Across the globe, 2 out of 10 people do not have access to safe drinking water, and in the U.S., many states face water shortages and droughts. Meanwhile, reports Robert Glennon in Unquenchable: America’s Water Crisis and What to Do About It, Americans use 24 gallons of water each day to flush their toilets—approximately 5.8 billion gallons. What a waste! As the global population continues to grow and climate change results in more water crises, where will we find enough water to meet our needs?
In the U.S., we spend billions of dollars treating water to drinking water quality when we use only 10% of it for drinking and cooking, then flush most of the rest down the toilet or drain. So the growing use of recycled wastewater for irrigation, landscaping, industry and toilet flushing, is a good way to conserve our fresh water resources. Recycled water is also used to replenish sensitive ecosystems where wildlife, fish and plants are left vulnerable when water is diverted for urban or rural needs. In coastal areas, recycled water helps recharge groundwater aquifers to prevent the intrusion of saltwater, which occurs when groundwater has been over pumped.
The use of recycled water for drinking, however, is less common, largely because many people are repelled by the thought of water that’s been in our toilets going to our taps. But a few countries like Singapore, Australia and Namibia, and states such as California, Virginia and New Mexico are already drinking recycled water, demonstrating that purified wastewater can be safe and clean, and help ease water shortages.
The term “toilet to tap,” used to drum up opposition to drinking recycled water, is misleading because recycled water that ends up in drinking water undergoes extensive and thorough purification. In addition, it is usually added to groundwater or surface water for further cleansing before being sent to a drinking water supply where it is again treated. In fact, it has been shown to have fewer contaminants than existing treated water supplies.
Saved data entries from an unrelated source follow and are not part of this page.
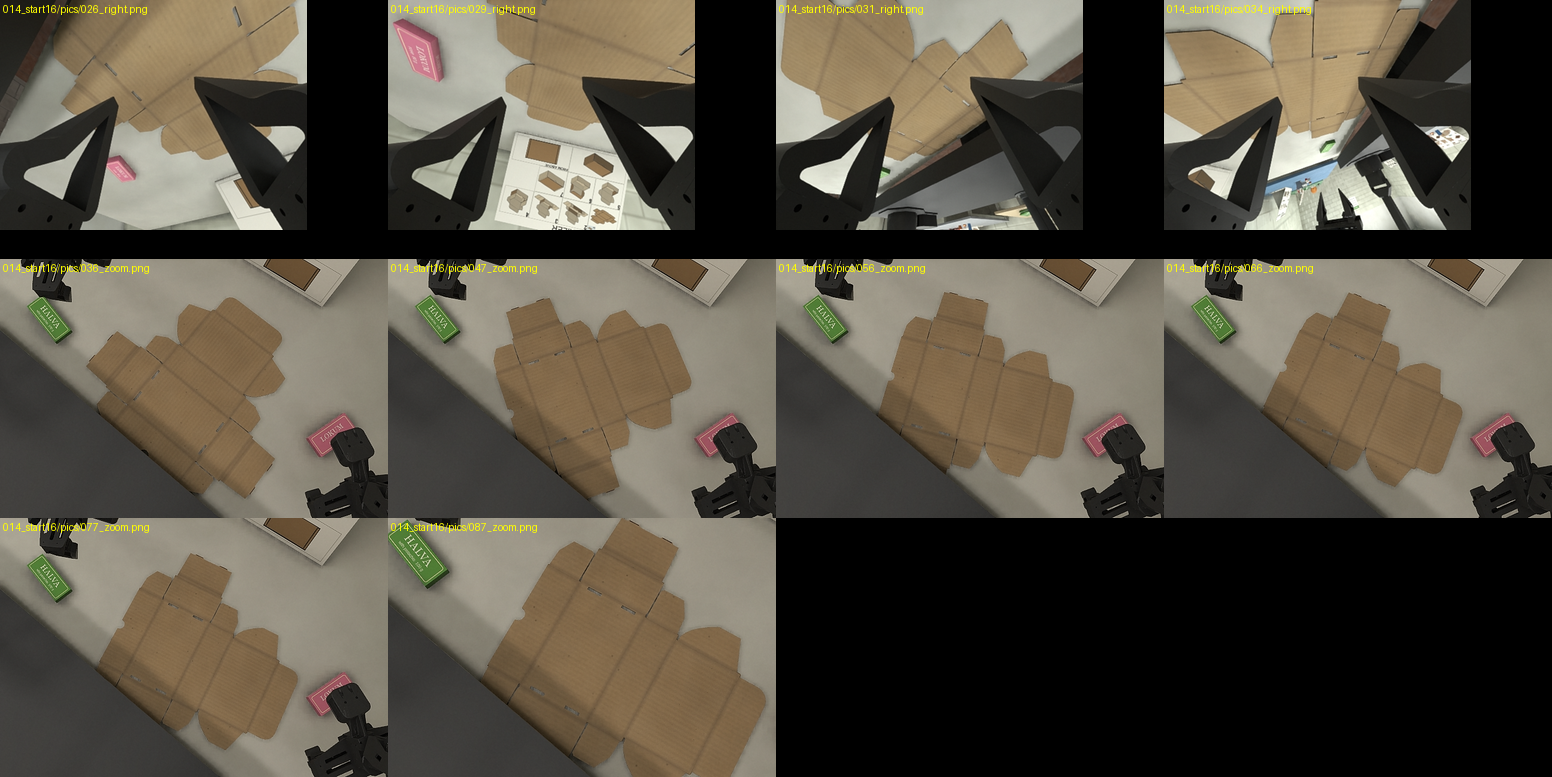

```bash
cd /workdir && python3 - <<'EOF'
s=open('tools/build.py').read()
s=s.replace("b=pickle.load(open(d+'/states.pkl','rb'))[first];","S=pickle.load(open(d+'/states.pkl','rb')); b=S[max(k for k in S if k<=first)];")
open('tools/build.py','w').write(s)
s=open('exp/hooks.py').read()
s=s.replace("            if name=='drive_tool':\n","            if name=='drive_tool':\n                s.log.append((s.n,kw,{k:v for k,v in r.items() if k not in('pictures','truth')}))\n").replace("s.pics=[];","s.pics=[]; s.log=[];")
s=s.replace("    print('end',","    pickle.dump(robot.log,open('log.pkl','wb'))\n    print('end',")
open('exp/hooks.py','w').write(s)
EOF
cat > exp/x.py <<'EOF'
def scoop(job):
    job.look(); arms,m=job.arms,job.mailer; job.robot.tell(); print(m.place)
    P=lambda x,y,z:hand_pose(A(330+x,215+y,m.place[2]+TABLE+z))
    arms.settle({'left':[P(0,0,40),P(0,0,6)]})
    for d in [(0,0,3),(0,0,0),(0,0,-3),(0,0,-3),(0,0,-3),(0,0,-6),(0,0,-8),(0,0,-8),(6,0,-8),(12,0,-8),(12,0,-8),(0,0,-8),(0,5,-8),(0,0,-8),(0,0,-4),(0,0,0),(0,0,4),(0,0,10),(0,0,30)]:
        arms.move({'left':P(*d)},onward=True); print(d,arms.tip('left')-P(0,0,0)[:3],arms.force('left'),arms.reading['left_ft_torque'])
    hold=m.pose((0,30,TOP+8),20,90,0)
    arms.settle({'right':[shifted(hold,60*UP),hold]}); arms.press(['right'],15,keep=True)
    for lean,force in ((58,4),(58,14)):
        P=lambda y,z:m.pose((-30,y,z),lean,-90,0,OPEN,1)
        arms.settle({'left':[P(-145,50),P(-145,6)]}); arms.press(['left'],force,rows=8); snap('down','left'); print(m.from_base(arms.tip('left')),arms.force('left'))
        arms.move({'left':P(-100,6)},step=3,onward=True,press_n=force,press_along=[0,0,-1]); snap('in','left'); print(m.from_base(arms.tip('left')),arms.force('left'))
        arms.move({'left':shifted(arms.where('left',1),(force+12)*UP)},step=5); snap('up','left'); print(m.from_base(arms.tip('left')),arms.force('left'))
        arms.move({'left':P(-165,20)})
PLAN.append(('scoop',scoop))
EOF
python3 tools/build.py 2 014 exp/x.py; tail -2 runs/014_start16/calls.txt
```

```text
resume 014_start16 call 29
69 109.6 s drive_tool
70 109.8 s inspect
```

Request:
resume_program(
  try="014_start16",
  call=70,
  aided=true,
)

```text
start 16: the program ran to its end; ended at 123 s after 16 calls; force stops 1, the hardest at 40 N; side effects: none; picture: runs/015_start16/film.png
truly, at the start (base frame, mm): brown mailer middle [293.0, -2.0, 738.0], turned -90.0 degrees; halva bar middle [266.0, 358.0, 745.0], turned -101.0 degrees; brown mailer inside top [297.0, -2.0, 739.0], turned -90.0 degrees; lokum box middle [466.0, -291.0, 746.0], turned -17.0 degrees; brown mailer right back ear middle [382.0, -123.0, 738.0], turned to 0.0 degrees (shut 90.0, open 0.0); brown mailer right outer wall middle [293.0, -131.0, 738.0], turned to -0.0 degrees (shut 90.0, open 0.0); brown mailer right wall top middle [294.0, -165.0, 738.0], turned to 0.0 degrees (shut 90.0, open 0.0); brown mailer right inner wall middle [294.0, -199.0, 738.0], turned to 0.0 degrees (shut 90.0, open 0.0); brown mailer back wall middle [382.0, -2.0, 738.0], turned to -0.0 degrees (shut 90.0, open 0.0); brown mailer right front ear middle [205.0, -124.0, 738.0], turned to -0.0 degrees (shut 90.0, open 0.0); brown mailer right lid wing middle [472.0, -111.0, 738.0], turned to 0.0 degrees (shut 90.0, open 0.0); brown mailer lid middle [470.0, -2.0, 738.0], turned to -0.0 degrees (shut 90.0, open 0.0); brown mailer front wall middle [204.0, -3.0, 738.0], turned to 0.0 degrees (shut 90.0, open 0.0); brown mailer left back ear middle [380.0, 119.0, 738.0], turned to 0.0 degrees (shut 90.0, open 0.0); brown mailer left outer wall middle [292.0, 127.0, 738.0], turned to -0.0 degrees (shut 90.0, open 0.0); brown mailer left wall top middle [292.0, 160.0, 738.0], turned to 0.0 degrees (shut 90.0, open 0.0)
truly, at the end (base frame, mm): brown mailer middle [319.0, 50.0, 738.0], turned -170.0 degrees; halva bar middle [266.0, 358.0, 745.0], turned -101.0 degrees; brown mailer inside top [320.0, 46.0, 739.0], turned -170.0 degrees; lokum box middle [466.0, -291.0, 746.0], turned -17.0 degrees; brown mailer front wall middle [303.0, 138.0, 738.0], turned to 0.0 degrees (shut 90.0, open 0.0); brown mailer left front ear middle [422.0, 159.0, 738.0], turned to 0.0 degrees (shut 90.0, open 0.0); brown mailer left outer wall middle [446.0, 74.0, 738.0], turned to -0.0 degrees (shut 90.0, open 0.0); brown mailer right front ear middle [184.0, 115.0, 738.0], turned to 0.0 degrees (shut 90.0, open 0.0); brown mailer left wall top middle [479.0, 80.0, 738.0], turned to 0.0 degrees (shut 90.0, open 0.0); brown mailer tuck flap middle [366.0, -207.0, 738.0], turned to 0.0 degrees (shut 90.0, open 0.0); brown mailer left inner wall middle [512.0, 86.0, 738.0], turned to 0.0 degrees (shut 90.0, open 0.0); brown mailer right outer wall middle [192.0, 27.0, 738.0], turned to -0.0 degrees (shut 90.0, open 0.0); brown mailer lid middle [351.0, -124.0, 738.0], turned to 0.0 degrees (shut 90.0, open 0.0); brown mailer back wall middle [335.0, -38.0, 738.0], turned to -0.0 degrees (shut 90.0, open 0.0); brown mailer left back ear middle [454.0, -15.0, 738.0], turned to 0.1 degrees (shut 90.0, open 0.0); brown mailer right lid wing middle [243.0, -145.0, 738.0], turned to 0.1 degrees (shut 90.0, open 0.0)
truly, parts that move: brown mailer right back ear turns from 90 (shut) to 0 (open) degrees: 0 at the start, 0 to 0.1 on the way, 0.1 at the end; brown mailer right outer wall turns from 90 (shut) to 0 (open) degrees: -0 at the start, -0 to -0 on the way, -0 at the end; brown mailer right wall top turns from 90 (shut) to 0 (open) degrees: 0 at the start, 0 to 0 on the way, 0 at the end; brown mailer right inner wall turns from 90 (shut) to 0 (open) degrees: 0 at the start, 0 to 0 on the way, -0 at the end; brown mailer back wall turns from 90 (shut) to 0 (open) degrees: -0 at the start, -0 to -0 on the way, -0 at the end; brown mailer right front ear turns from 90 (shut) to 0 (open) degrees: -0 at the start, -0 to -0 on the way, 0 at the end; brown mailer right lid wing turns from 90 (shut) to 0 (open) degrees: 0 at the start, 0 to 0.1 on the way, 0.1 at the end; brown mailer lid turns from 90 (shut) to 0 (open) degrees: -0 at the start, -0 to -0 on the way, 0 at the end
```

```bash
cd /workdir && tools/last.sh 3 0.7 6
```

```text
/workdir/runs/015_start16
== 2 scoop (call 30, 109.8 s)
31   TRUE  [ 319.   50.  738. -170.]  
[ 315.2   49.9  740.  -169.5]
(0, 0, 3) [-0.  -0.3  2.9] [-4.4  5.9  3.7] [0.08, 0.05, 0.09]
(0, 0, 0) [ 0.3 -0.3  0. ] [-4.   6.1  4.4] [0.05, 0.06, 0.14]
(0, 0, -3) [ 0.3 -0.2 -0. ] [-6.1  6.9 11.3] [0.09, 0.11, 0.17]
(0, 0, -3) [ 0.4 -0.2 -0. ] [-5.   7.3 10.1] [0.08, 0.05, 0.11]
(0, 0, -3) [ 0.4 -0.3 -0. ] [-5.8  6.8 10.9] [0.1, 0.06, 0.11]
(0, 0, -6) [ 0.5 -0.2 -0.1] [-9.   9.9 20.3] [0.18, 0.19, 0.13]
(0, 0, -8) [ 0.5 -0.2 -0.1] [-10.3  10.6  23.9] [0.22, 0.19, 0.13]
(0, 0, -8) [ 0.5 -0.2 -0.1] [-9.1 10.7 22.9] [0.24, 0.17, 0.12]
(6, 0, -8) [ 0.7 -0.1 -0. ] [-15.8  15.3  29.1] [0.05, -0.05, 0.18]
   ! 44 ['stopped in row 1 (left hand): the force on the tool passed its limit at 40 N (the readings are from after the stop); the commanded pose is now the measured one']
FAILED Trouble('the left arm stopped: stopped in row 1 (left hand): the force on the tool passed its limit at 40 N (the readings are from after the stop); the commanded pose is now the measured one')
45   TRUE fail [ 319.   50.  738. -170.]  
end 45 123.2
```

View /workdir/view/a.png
There are a number of technologies used to recycle water, depending on how pure it needs to be and what it will be used for. Here’s how it’s done at the Point Loma Wastewater Treatment plant in San Diego—the city is currently studying the feasibility of recycling water for drinking.
Sewage first goes through advanced primary treatment in which water is separated from large particles, then enters sedimentation tanks where chemicals are used to make primary sludge settle to the bottom and scum rise to the top. Once the water is separated out, 80% of the solids have been removed, and the wastewater is clean enough to be discharged to the ocean. (Though wastewater is a potentially valuable resource, most wastewater produced along our coasts ends up in the ocean.)
In secondary treatment, bacteria are added to the wastewater to ingest organic solids, producing secondary sludge that settles to the bottom.
Tertiary treatment filters the water to remove whatever solids remain, disinfects it with chlorine, and removes the salt. In California, tertiary-treated water is called “recycled water” and can be used for irrigation or industry.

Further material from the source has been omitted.